Posted on May 28, 2015 by Society Nine | 0 comments


This is the twenty-first profile in our Society Nine Storytellers series where badass female fighters across all sports, media and culture in our community share their definitions of femininity, strength and empowerment and discuss what they fight for.

Have a story to tell? Submit it here! Tell us who you are, a little bit about your journey and what you fight for – in life and sport.


When I was 12 until I was 16 years old I was physically, sexually, and emotionally abused by my stepfather. I had glass plates broken over my head, my hair pulled out, punched in the face for pronouncing a word wrong. I moved from hotel to hotel, state to state, and my stepfather would hide me under the hotel bed and a lot of times it was a tight squeeze, my nose would hit the mattress.

These are a few things that happened to me over the course of four years. But what affected me the most was the words that were spoken in my life. He would tell me, "Dawn you're stupid, a dimwitted white trash." He would keep me up all night until morning drilling this in my head! Until one night I couldn't take it anymore and I went to the bathroom, locked the door and starred in the mirror. I couldn't take it anymore. I wanted to die, so I picked up a razor and slit my wrist. My stepfather started pounding on the door yelling at me to get out so I did and he saw blood running down my wrist. He grabbed me, shoved me up against the wall and with his nose to mine he yelled at me with a crazed look in his eyes.
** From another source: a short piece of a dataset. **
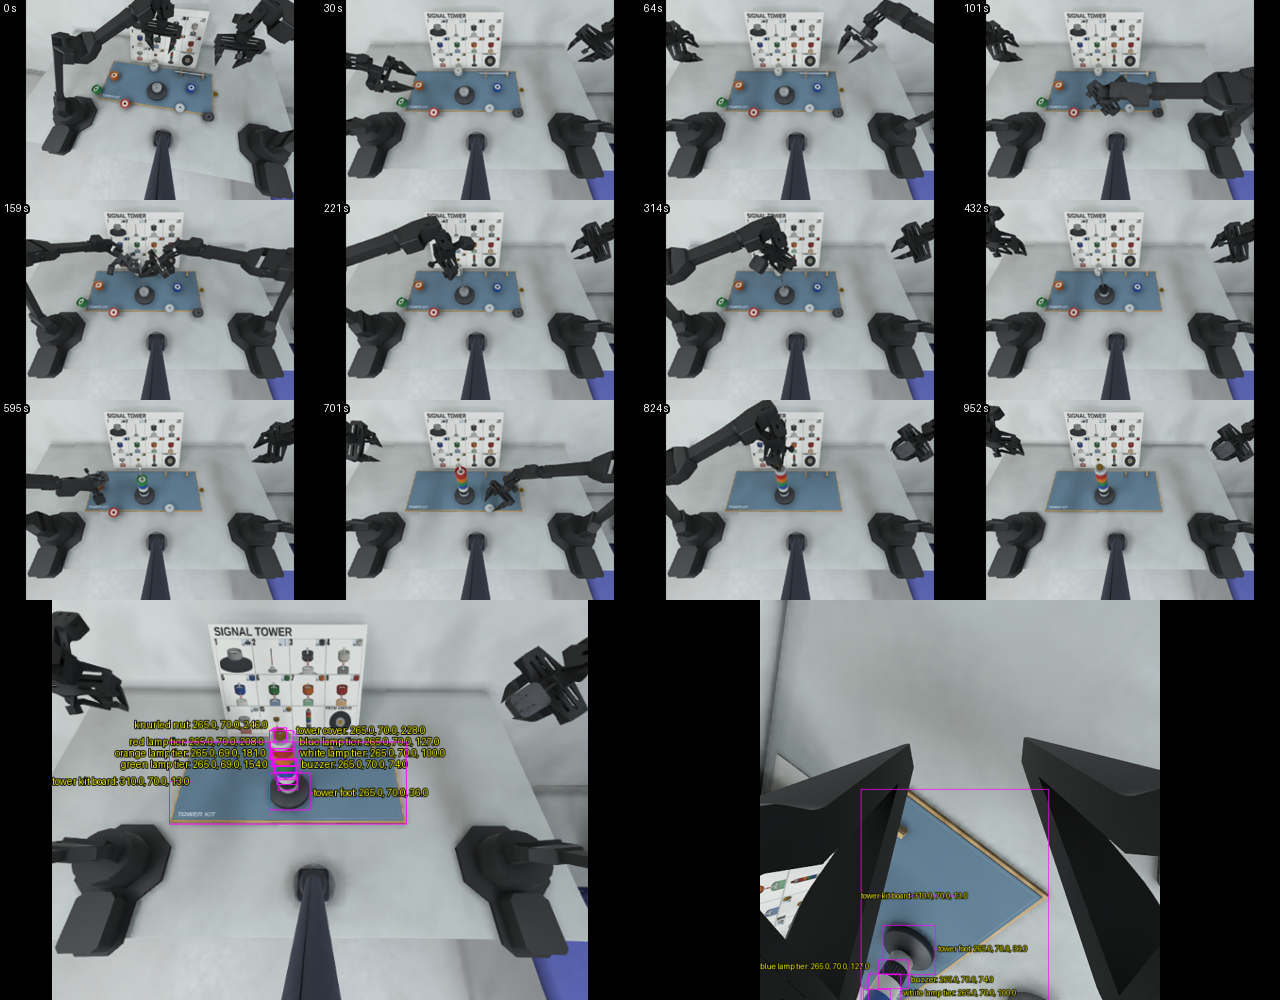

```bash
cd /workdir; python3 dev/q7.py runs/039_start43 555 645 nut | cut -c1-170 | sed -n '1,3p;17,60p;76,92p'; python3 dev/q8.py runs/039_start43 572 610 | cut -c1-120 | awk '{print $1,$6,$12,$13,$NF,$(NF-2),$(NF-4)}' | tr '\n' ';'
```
"Dawn go ahead and kill yourself, all you are good for is to be barefoot and pregnant. You're better off dead than alive!" So to say his words have been stuck in my head ever since is an understatement; I almost let those words paralyze my life. I was afraid to try anything, afraid I would find out he was right. Until one day, I was laying in bed and I felt a warm presence fall on me. I felt God spoke to me that night not in a audible voice but spoke to my spirit and this is what I heard: "Dawn, enough! I created you for a purpose, you are precious, you are my workmanship, I love you! Your stepfather wanted to destroy you but I'm going to use you to bring hope and encouragement into people's lives."

 

I am a Christian and without my faith in Jesus I could not fight. My story would be different. God gives me strength and peace everyday to be able to wake up everyday with a smile.

My fight is this: to reject my past, to reject the negativity, to reject the lies so I can fully and completely walk unashamed with my head held high, knowing I am good enough and loved.

Because of that, my heart is filled with love and compassion for others. My heart feels other people's pain. I'll smile at you; I will hug you; I will pray for you; I will laugh with you, I'll cry with you. Whoever you are, just know you are not alone in your pain.

I am a champion of my struggle and so will you!! Have faith. Be strong, don't give up. You are loved. Fight for your life - YOU are worth it. The world needs to hear your story.


Dawn Soto is a proud single mom of two boys. She works as a supervisor in a dental office where she has loved her patients for 10 years now. She trains at the UFC Gym in Fullerton, CA where she fully enjoys pounding on the heavy bags! She aspires to be a inspirational speaker to encourage people to live their best life ever, and is in the process of writing a book.